Sunday, March 16, 2008

Flesh for the Beast


Naked women are generally a given when it comes to most contemporary horror films. For a lot of horror films, success depends on their combination of nudity and gore. Flesh For the Beast, directed by Terry M. West, is no exception. What makes Flesh For the Beast different is its employment of shoddy childlike masks not even worthy of Wes Craven’s Swamp Thing.

Any hypnotic sexual appeal from these exposed harlots is lost as soon as they turn ghoulish and harness bargain bin Halloween masks. Terry M. West must be a fan of both R.L. Stine’s Goosebumps series and Lucio Fulci’s City of the Living Dead. Weak costumes and semi decent gore don’t really match. Twenty years ago Terry M. West may have been able to get away with it as a novelty. Now he just seems like another unimaginative fan boy hack.

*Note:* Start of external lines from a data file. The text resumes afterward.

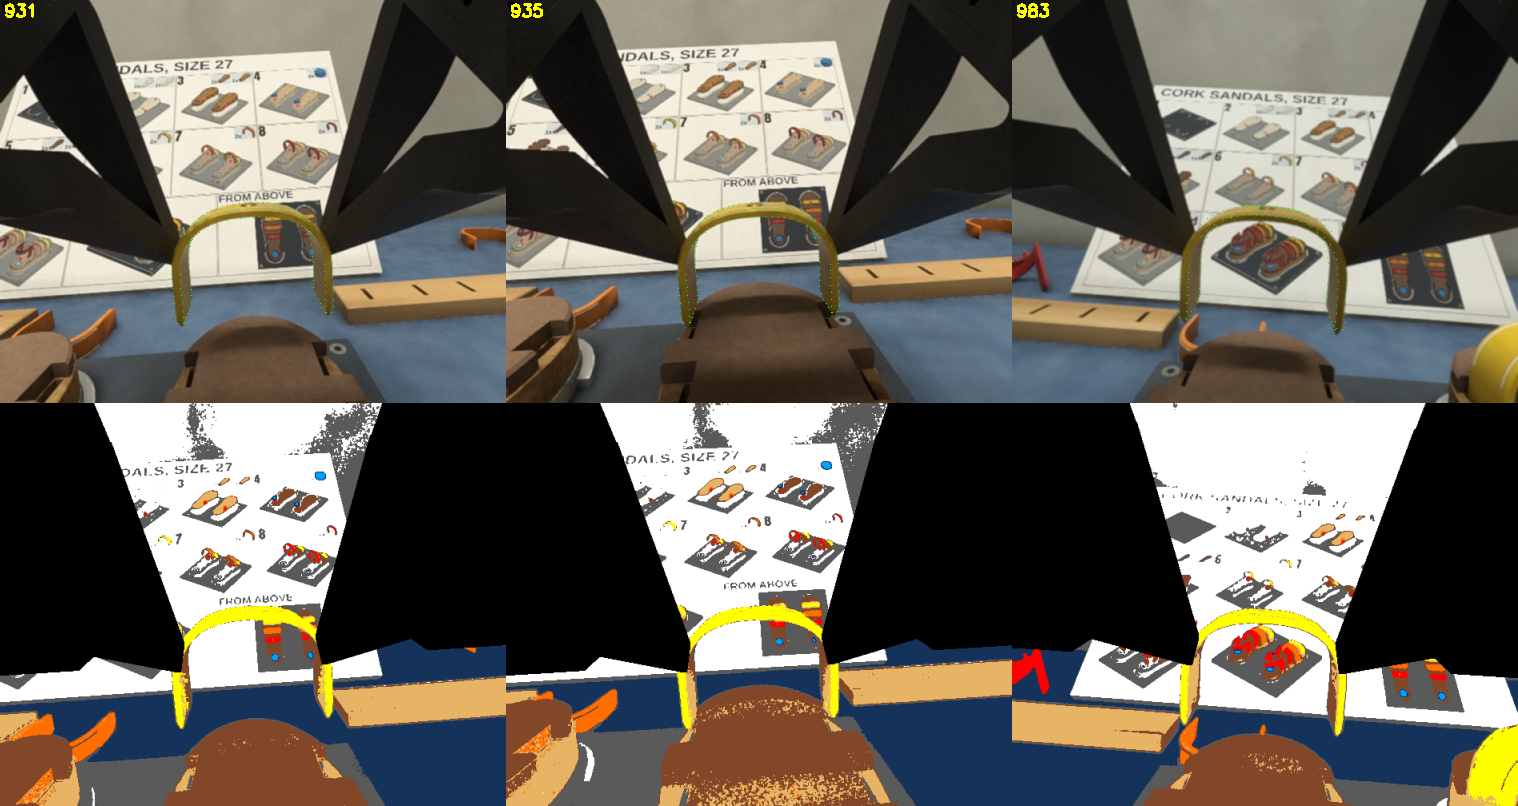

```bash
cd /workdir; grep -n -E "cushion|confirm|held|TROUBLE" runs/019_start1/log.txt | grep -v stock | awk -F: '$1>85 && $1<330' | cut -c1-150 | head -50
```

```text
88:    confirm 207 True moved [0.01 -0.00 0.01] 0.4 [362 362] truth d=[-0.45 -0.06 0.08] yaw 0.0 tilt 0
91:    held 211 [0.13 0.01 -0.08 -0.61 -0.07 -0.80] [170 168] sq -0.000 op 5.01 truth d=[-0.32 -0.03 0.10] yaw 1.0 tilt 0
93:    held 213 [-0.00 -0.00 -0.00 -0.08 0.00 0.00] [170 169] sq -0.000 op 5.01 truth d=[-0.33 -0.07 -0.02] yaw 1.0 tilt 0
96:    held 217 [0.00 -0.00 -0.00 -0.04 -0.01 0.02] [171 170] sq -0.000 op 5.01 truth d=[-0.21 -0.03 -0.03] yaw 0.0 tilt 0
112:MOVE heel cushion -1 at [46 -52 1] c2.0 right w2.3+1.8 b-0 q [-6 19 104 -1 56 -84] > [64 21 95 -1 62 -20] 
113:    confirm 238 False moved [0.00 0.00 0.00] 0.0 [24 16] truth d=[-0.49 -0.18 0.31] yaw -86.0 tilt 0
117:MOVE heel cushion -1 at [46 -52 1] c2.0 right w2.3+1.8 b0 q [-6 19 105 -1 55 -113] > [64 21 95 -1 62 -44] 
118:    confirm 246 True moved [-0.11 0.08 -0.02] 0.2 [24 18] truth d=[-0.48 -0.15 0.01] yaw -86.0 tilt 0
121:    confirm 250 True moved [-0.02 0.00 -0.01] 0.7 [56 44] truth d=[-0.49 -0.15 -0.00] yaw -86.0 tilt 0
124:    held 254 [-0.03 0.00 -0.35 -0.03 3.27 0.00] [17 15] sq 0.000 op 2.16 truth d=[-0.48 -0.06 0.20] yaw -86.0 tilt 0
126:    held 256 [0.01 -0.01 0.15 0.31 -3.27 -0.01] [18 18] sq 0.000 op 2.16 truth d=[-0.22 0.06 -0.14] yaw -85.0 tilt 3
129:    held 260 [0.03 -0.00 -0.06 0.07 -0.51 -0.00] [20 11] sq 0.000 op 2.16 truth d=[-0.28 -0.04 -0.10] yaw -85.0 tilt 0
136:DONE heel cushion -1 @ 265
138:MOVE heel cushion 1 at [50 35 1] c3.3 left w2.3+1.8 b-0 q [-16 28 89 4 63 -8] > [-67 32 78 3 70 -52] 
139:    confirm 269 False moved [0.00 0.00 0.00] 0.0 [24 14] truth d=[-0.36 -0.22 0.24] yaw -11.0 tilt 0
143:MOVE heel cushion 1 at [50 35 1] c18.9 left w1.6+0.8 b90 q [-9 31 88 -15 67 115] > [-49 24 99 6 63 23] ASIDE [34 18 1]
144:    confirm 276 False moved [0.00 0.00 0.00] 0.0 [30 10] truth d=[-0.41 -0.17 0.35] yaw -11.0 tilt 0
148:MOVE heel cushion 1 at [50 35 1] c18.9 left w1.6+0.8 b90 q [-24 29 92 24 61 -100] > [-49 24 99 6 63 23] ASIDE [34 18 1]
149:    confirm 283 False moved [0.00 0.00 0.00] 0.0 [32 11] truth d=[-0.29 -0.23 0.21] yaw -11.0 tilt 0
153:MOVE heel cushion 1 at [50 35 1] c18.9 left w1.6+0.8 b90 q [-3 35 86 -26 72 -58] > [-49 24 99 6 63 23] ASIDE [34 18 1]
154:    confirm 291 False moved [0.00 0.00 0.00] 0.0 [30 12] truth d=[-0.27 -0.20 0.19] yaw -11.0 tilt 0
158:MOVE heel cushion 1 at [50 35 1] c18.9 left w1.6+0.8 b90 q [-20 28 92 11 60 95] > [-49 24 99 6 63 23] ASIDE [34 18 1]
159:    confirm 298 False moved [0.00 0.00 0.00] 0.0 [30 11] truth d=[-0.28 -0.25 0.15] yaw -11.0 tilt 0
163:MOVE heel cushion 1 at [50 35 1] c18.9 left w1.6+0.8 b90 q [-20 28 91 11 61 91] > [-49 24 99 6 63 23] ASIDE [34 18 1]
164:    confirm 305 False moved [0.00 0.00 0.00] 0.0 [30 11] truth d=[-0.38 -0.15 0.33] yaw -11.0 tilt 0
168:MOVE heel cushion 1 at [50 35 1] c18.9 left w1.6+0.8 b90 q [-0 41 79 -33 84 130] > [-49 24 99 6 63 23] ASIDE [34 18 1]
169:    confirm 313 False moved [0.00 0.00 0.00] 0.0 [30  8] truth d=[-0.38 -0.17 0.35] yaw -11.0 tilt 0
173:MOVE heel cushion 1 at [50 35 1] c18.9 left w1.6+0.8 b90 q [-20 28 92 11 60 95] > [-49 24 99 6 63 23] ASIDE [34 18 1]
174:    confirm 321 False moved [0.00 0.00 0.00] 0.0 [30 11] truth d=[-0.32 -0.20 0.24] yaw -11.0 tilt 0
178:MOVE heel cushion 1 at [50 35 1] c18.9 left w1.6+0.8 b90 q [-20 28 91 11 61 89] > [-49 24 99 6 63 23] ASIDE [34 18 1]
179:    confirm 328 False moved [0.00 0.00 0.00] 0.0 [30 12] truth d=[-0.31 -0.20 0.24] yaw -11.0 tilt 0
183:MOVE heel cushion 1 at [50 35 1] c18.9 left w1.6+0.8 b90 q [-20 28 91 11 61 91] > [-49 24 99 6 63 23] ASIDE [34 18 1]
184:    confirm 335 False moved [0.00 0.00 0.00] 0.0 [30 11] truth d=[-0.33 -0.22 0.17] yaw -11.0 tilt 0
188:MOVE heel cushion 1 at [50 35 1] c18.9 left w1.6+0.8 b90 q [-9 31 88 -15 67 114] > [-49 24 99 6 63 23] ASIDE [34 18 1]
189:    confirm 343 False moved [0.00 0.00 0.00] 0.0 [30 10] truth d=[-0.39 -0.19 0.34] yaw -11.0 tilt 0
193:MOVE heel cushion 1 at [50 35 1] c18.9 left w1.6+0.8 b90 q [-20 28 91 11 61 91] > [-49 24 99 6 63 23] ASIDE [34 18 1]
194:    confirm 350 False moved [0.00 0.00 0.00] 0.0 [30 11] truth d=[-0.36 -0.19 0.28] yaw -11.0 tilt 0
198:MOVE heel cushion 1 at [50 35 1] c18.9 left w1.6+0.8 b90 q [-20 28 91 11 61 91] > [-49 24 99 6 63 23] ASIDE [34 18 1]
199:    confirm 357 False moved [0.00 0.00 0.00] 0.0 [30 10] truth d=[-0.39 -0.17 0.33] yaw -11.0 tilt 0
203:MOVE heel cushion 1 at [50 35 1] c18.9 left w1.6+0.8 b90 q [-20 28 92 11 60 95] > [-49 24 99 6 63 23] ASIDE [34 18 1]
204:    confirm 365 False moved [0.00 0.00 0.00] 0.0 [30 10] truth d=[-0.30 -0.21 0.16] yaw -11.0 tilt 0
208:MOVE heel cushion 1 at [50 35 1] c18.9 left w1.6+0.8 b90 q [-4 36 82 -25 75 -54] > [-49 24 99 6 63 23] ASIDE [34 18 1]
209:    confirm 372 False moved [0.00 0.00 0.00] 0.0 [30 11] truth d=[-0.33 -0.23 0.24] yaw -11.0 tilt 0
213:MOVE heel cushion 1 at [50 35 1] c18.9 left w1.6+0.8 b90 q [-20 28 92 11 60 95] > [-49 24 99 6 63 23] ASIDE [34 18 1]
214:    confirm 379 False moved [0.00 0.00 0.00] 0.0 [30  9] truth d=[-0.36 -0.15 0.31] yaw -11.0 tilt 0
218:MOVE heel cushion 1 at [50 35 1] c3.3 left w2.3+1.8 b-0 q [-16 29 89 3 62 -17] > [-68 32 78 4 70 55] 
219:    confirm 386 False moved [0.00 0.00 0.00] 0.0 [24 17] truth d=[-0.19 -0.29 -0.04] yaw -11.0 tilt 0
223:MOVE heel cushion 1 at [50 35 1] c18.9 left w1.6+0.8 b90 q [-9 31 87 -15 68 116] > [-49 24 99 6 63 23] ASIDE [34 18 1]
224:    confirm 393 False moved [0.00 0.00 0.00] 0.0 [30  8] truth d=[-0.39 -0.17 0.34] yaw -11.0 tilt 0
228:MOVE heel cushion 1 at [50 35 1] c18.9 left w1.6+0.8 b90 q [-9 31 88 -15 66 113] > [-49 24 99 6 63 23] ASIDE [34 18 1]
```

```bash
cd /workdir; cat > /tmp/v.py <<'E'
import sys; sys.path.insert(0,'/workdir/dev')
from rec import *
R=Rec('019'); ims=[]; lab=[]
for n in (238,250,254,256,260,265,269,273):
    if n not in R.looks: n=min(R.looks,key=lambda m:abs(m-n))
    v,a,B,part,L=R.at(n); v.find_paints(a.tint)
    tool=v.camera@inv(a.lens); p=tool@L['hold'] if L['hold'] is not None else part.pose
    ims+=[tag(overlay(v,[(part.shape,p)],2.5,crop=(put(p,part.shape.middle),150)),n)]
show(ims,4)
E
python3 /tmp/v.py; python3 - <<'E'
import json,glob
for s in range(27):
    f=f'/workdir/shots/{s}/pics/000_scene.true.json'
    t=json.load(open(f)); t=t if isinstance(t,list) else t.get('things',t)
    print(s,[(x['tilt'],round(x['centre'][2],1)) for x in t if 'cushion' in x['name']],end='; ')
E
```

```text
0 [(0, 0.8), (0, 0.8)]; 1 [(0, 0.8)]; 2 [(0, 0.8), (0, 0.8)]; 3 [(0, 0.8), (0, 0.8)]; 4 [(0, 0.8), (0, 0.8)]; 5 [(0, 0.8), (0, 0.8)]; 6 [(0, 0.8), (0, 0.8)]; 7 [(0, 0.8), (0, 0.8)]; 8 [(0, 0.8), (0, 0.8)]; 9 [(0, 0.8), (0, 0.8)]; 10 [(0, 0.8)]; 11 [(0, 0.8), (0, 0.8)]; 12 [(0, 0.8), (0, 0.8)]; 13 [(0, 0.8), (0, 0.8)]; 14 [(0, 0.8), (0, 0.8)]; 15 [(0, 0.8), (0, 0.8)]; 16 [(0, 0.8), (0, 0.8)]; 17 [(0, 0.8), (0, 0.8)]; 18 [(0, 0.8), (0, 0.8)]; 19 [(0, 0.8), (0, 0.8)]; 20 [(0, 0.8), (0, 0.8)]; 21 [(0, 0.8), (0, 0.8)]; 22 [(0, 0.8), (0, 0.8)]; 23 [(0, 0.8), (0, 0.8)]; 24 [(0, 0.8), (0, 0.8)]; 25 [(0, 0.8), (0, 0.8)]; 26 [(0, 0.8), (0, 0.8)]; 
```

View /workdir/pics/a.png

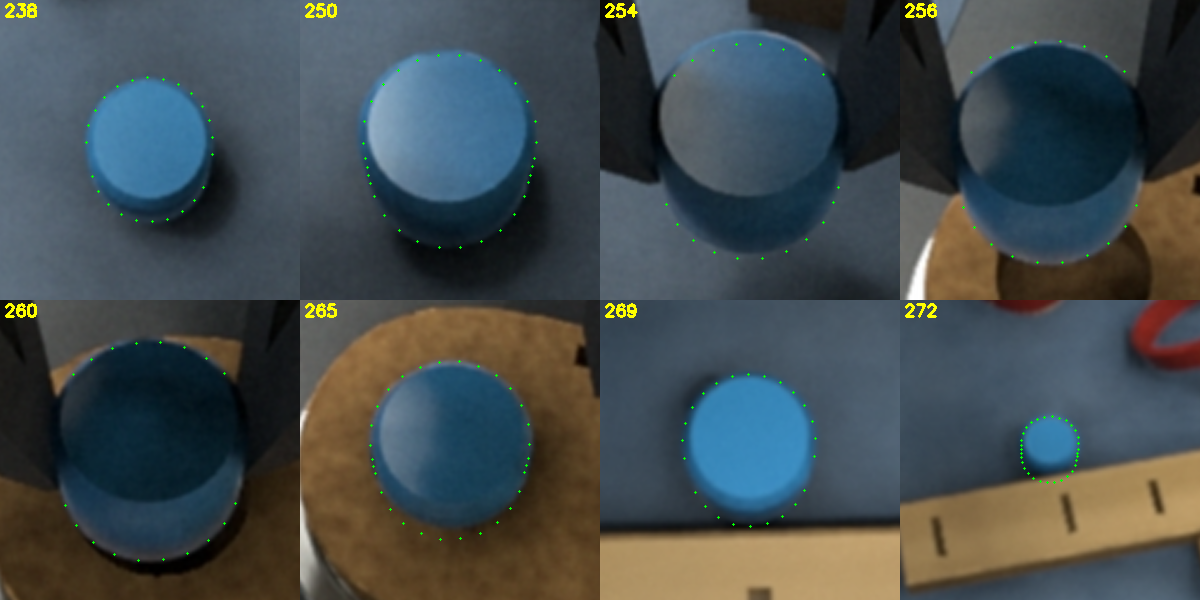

A Ken Foree clone and Sergio Leone henchman(Aldo Sanbrel) attempt to sparkle but fail in bringing even the most slightly plausible performance. If either had done something interesting, it wouldn’t have rescued Flesh For the Beast from being the mediocre and banal bore-fest that it is. The film fails in all attempts to pay homage or even steal from other films. Terry M. West seems like the type of horror director who saw a couple of the great Lucio Fuci and Dario Argento films and thought he could recreate aspects of those films surely. Instead, he created a weak contemporary model for underground horror filmmakers to come.

Surprisingly, the films soundtrack courtesy of KFCphile Buckethead, compliments its frenetically flawed editing. When I started watching the film and saw that it featured music from Buckethead, it made my expectations for Flesh For the Beast to be low. After viewing the film, it was one of the very few redeeming qualities . It added a sort of comic element to the film that was in contrast to the films literal attempt at comic relief in the form of a weasely documentary film cameraman.

Overall, Flesh For the Beast is another passable disk. Filled with uninteresting films and even more uninteresting extra features, it makes you even more aware of the stagnant independent horror film world. Although excellent underground films are being produced, films like Flesh For the Beast seem to be the most promoted(it has been released in a special edition set and two other releases). Watch it so you don’t let your film turn out this way.